After running this query, select State Timeline as the chart type. The fields are mapped as follows:

  • The X-Axis displays the timestamp field.
  • The Y-Axis displays the request field.
  • The Color field displays the response field.

The result shows each request path’s response status over time, making it easy to identify which endpoints experience frequent instability, as shown in the following image.

State timeline grouped by request

Configuring a state timeline

You can configure the following settings in the configuration panel.

Fields

In the Fields section, configure the fields displayed on each axis.

Field Description
X-Axis Select a date field for the horizontal axis. Each data point’s timestamp serves as the start time of a state region.
Y-Axis Select a categorical field to group state timelines into separate rows. Each unique value is rendered as its own row. Optional for single-category timelines.
Color Select a categorical or numeric field to define the state at each time point. Categorical fields represent discrete states (such as running, stopped, or degraded).
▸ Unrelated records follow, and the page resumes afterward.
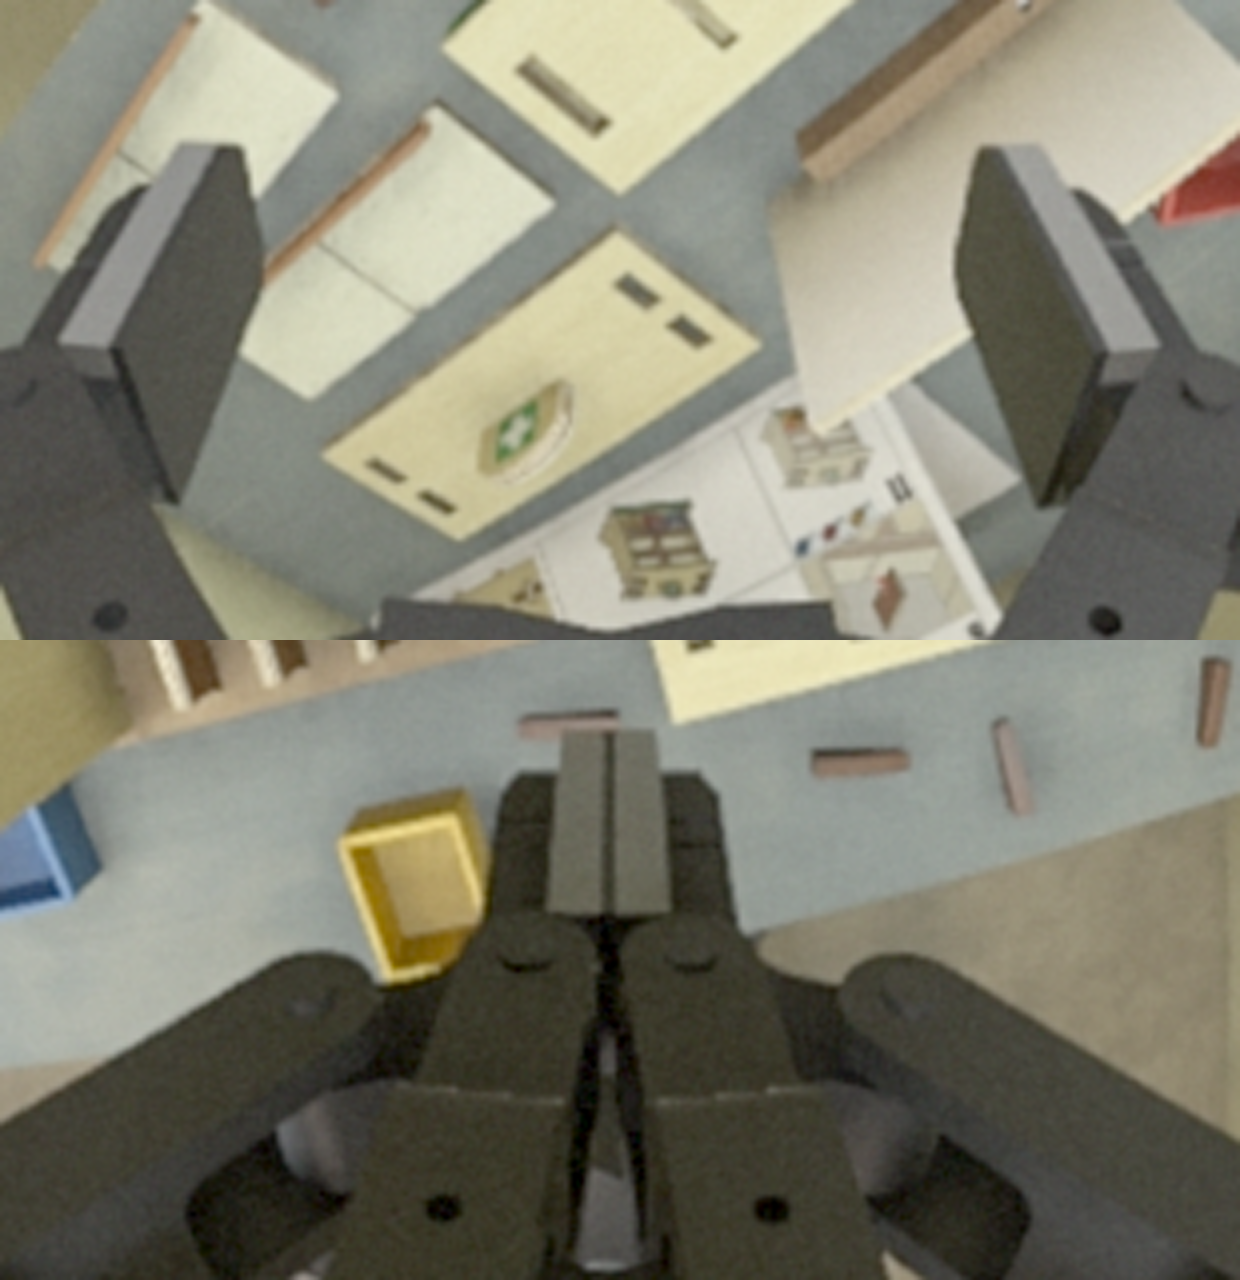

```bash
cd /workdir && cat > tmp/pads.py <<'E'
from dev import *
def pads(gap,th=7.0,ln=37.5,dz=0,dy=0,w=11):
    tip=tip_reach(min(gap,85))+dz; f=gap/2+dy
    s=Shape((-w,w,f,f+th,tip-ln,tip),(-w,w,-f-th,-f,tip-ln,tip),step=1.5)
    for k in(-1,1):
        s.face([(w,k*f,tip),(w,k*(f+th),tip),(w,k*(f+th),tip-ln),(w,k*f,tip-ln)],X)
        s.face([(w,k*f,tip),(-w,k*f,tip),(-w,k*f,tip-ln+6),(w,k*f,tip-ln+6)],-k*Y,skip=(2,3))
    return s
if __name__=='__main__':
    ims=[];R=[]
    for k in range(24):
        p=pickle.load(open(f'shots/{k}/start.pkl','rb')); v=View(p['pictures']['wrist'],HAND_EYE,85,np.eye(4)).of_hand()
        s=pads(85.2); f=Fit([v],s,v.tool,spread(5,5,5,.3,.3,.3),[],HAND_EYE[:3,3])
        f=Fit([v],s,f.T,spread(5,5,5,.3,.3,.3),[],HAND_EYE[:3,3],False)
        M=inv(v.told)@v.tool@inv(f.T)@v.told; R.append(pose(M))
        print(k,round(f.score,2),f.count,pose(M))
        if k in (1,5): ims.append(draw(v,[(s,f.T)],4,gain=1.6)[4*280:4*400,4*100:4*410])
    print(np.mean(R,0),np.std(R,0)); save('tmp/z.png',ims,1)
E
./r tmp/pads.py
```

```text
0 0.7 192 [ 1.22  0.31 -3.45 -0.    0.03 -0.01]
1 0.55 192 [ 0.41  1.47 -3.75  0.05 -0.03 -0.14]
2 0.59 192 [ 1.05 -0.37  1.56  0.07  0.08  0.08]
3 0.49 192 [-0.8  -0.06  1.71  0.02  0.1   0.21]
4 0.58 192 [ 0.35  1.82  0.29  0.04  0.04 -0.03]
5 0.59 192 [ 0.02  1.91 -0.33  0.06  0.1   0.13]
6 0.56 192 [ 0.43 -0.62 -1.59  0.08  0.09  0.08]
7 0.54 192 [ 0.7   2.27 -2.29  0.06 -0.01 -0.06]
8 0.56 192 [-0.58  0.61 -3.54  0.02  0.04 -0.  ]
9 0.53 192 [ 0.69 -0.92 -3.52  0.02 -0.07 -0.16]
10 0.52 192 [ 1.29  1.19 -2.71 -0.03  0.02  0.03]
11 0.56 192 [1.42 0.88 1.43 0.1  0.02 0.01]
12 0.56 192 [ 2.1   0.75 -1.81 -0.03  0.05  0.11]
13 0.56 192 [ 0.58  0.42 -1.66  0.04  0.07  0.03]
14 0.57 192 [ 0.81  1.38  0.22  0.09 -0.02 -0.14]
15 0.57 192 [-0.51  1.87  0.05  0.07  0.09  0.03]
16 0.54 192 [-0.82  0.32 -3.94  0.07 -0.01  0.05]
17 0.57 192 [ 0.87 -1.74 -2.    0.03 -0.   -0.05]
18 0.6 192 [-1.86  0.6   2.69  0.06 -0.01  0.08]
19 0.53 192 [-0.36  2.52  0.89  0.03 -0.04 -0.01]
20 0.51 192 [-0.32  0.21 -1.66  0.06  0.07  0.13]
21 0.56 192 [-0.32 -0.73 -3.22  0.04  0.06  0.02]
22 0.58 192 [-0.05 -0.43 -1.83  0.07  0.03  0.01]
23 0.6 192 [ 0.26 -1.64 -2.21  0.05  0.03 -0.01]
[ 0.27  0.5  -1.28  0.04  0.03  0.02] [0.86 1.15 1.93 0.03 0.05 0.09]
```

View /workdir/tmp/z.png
Numerical fields can represent states when each value corresponds to a distinct state (for example, HTTP status codes 200, 404, 503). For continuous numerical values, use value mappings to define ranges as named states.

Split

In the Split by dropdown list, select a field to split the chart into separate elements by value. For more information, see Split.

Value mappings

Value mappings replace raw data values with custom labels and colors. The following mapping types are available.

Value mapping: Maps a specific value (numerical or categorical) to a custom display text and color. For example, map the HTTP status code 200 to display as “Success” in green, and 503 to display as “Error” in red.
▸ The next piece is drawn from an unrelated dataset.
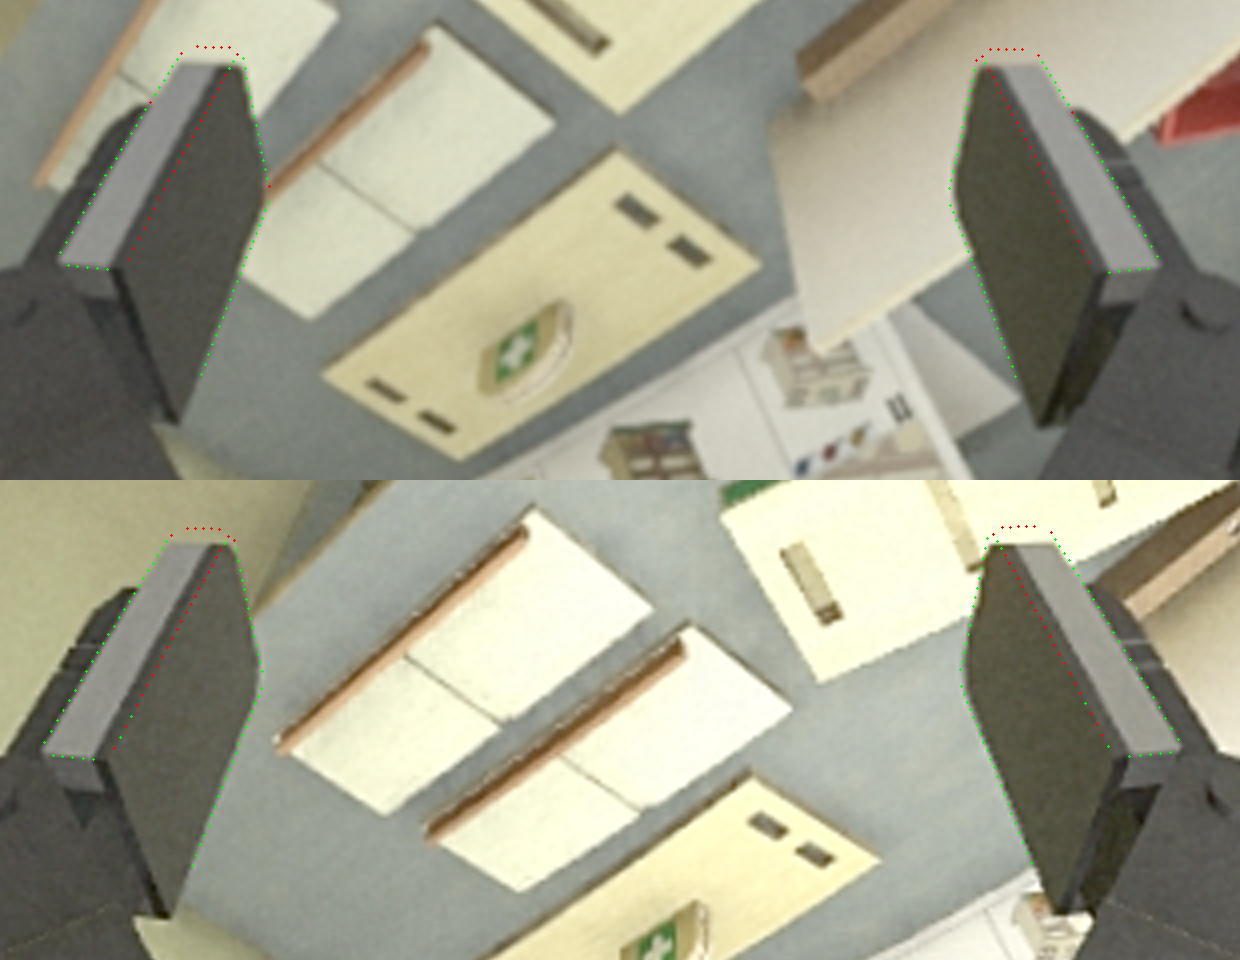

Range mapping: Maps a numerical range to a custom display text and color. For example, map the range [0, 300) to display as “Low” and [300, 800) to display as “Medium”.

Each mapping entry has the following options.

Setting Description
Value/Range The target value or numeric range to match. For value mappings, enter a specific value. For range mappings, define a start and end value (start-inclusive, end-exclusive).
Display text The label to show in place of the original value. If left blank, the original value is displayed.
Color A custom color for the mapped value. If left undefined, a color is automatically assigned.

For a complete example, see Applying value mappings.

Thresholds

For information about configuring thresholds, see Thresholds.

Axes

The X-axis and Y-axis share the same configuration options. For more information, see Axes.

State timeline

Use the following settings to customize the appearance and behavior of the state timeline.

Setting Description
Use threshold color When enabled, state region colors are determined by threshold ranges rather than the default or mapped colors.
Show display text When enabled and a value mapping with display text is configured, the mapped text is shown inside each state region. When disabled, no text is displayed.
Row height Controls the height of each state bar. A value of 0 produces the minimum bar width, and 1 produces the maximum bar width.
Disconnect values Controls whether state regions are visually disconnected when gaps exceed a specified duration. Never keeps all regions connected. Threshold disconnects regions when the gap between data points exceeds the configured threshold.
Threshold (disconnect) Sets the duration threshold for disconnecting values. If a gap between consecutive data points exceeds this threshold, the bars are rendered as separate disconnected regions. Specify as a duration (for example, 1h or 30m).
Connect null values Controls how null values (gaps in the data) appear on the chart. Never leaves gaps visible. Threshold connects gaps only when they fall within the configured threshold.
Threshold (connect) Sets the duration threshold for connecting null values. If a gap between data points falls within this threshold, the points are connected, bridging the gap. Specify as a duration (for example, 1h or 30m).

Legend

The legend summarizes the visual color encodings used in the chart.

Setting Description
Show legend Shows or hides the legend.
Position Controls where the legend appears relative to the chart. Supported values: Left, Right, Top, Bottom.

Tooltip

Toggle the Show tooltip selector to enable or disable tooltips.